Isso não significa que os pesquisadores nesses domínios estejam comprometidos. Tampouco significa que não haja direções de pesquisa que possam mitigar tais dependências. Significa, no entanto, que as questões e incentivos que animam o campo nem sempre são os pesquisadores individuais que decidem. E que os termos do campo — incluindo quais perguntas valem a pena responder e quais respostas resultarão em subsídios, prêmios e estabilidade — são desordenadamente moldados pela virada corporativa para IA intensiva em recursos e pelos incentivos da indústria de tecnologia que a impulsionam.
Um movimento recente da Universidade de Stanford ilustra essa dinâmica. Em agosto de 2021, a universidade anunciou o novo Centro de Pesquisa em Modelos de Fundação (CRFM), cujo lançamento foi acompanhado por um relatório de mais de 100 autores que caracteriza esses modelos como uma “mudança de paradigma” em IA significativa o suficiente para justificar um novo e caro centro de pesquisa4. Ao longo do relatório, os modelos de base são considerados inevitáveis, de ponta e resultado do progresso científico.

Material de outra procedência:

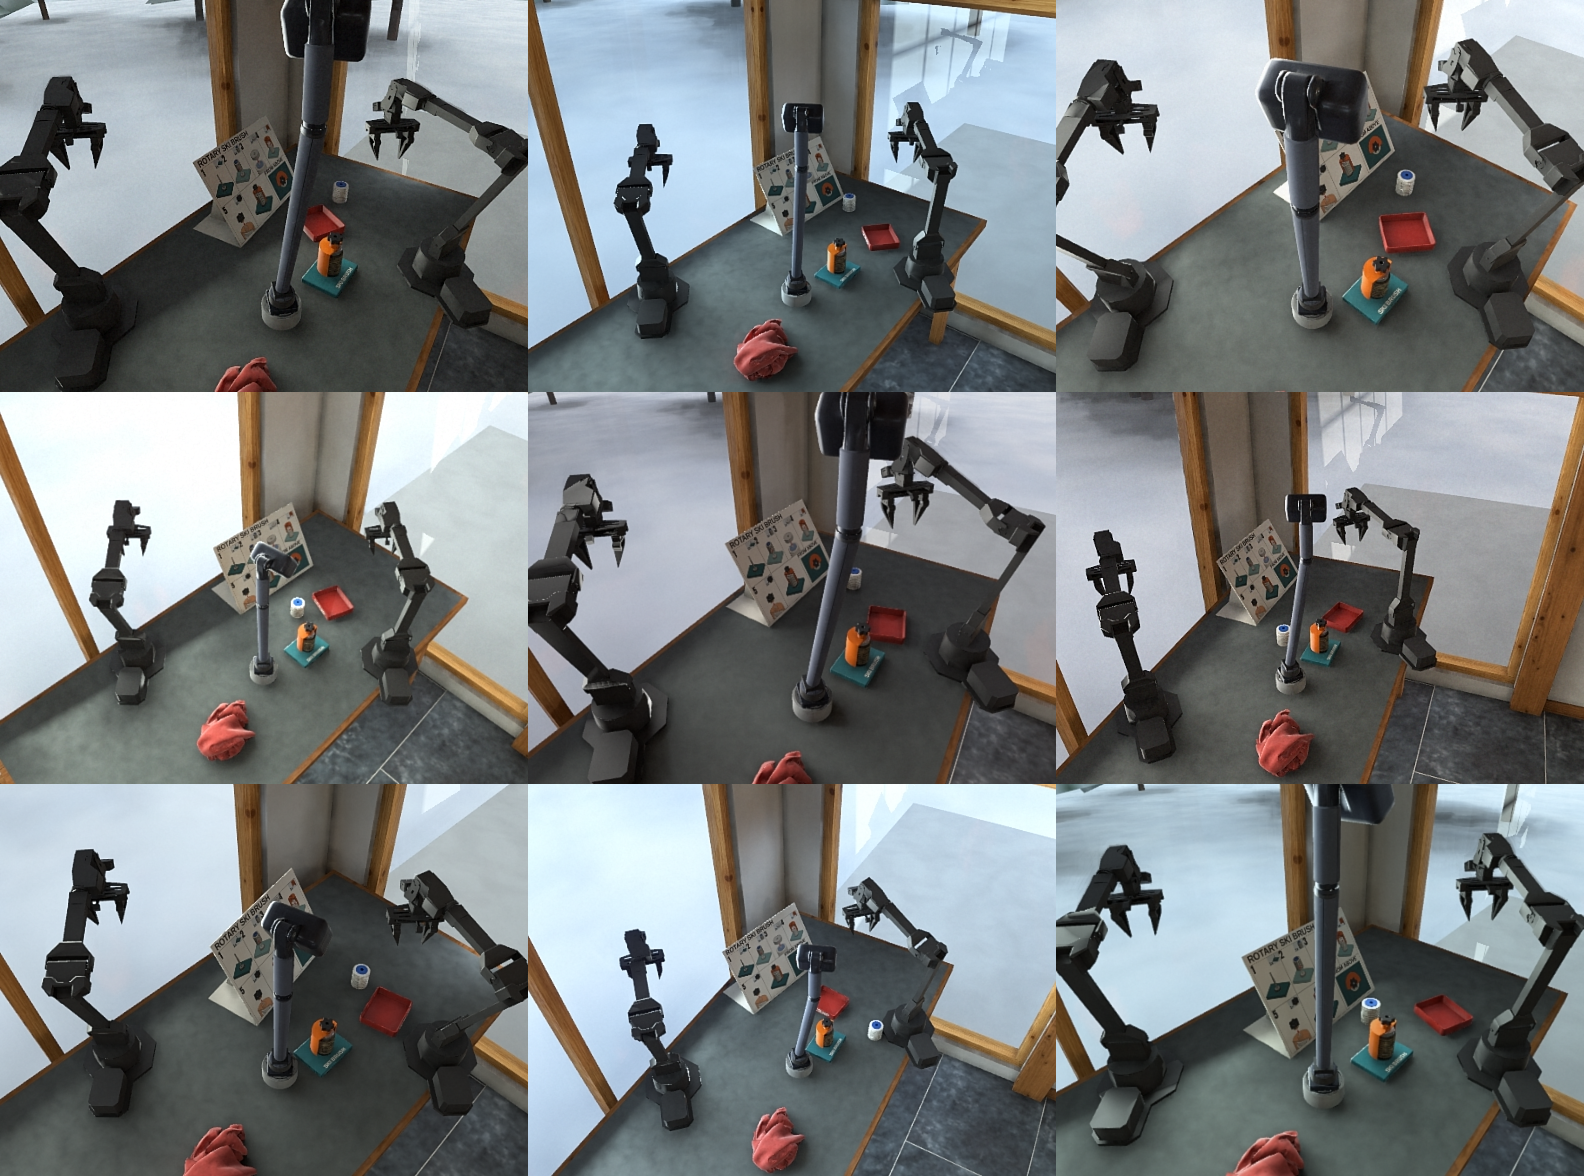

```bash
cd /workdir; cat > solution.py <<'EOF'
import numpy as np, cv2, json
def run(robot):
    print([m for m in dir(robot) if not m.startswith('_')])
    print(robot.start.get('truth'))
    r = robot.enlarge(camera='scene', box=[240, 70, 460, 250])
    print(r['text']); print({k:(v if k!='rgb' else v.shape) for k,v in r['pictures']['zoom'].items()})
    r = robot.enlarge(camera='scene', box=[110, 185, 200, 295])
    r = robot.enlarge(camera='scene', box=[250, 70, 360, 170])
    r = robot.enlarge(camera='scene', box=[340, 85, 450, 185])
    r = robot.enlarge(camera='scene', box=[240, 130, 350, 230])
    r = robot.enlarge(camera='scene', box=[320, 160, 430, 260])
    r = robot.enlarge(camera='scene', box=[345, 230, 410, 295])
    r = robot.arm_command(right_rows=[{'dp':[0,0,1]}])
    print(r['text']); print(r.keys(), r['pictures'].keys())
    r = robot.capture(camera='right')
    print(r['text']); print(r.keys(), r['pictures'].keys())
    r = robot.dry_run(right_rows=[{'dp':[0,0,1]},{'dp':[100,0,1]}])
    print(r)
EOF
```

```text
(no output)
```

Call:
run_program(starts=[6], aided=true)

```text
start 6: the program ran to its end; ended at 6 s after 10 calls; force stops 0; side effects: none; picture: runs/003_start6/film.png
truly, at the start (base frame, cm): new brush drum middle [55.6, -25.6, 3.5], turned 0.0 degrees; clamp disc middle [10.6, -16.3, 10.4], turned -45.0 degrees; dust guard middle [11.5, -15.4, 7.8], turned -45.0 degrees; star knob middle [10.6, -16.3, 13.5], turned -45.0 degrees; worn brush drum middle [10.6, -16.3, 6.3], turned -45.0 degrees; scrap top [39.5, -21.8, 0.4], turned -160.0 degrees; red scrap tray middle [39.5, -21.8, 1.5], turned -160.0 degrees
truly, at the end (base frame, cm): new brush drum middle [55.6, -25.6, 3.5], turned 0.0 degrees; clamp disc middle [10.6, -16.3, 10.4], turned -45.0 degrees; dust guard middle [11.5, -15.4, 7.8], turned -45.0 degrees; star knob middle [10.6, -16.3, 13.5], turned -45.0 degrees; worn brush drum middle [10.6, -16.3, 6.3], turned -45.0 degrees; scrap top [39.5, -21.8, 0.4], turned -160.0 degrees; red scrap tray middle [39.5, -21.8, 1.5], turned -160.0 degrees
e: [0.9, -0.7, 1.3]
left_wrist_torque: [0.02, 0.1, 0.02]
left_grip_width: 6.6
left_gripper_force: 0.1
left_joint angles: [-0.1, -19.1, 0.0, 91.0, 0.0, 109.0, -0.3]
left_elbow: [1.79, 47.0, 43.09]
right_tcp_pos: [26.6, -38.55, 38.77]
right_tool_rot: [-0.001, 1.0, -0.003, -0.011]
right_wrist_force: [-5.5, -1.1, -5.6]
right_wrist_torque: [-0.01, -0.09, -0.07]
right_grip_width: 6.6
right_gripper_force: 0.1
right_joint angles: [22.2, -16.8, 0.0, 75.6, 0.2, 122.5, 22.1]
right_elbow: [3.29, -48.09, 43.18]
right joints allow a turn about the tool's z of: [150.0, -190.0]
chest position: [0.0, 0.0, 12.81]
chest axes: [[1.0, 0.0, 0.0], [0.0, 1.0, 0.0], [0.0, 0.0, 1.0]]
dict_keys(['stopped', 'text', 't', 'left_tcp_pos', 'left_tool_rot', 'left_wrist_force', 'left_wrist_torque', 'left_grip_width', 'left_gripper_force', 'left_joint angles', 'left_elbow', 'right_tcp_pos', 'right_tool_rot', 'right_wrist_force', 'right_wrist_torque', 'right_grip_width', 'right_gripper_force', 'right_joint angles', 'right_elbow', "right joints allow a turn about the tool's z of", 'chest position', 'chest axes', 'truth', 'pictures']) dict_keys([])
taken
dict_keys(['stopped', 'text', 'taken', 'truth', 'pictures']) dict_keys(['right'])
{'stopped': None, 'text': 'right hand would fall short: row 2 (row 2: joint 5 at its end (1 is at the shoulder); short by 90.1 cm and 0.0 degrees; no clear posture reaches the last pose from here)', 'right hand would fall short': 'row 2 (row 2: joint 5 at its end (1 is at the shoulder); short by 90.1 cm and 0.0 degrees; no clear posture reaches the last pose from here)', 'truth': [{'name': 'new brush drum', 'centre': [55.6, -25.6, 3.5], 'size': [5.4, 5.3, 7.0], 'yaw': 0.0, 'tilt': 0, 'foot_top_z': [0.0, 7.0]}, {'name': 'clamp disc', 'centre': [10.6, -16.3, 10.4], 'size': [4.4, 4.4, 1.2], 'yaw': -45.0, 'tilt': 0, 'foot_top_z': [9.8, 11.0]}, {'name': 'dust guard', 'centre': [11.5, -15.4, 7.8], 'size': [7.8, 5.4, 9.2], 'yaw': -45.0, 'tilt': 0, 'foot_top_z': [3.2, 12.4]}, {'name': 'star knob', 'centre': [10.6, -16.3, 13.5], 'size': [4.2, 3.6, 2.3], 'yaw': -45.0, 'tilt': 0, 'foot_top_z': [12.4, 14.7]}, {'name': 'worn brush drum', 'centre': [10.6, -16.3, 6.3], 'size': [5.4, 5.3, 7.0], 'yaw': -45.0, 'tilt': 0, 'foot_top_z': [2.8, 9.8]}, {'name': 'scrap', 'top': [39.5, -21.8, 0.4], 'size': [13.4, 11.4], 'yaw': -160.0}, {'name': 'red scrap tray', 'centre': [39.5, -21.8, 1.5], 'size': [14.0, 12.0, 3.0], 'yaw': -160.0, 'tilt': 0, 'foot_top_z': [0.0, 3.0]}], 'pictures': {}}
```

O que são modelos de fundação? Não é surpresa se você não souber. O nome foi cunhado por Stanford em seu relatório e materiais de lançamento do CRFM, renomeando o que antes se conhecia como modelos de linguagem grandes (LLMs). LLMs — pense em GPT-3 e BERT, entre outros — são algumas das técnicas mais intensivas de dados e computação em IA e, portanto, estão entre as mais capturadas pela indústria. Eles também ganharam muita atenção da mídia recente e foram sujeitos a fortes críticas sobre o viés das técnicas, os custos ambientais e o poder concentrado5.
Além de simplesmente valorizar as técnicas capturadas pela indústria como de ponta, a rebranding de Stanford trabalha para distanciar os LLMs desse legado de crítica. E embora o relatório reconheça que “a pesquisa sobre a construção de modelos de fundação em si ocorreu quase exclusivamente na indústria”, ele enquadra as questões de poder concentrado não como questões que deveriam nos fazer reconsiderar a confiança nessas tecnologias, mas sim como problemas que podem ser resolvidos facilitando restrições de controle para que instituições como Stanford também obtenham um pedaço: “A indústria em última análise toma decisões concretas sobre como os modelos de fundação serão implantados, mas também devemos nos apoiar na academia, com sua diversidade disciplinar e incentivos não comerciais”6.
Os esforços para expandir o acesso à pesquisa de IA também seguem esse padrão, considerando formas de IA de uso intensivo de dados e computação e concentrando-se exclusivamente em como fazer com que mais pessoas tenham acesso a esses recursos concentrados. Ao examinar uma “solução” proposta para esse problema de estrutura restrita, ficamos cara a cara com a extensão da captura da indústria.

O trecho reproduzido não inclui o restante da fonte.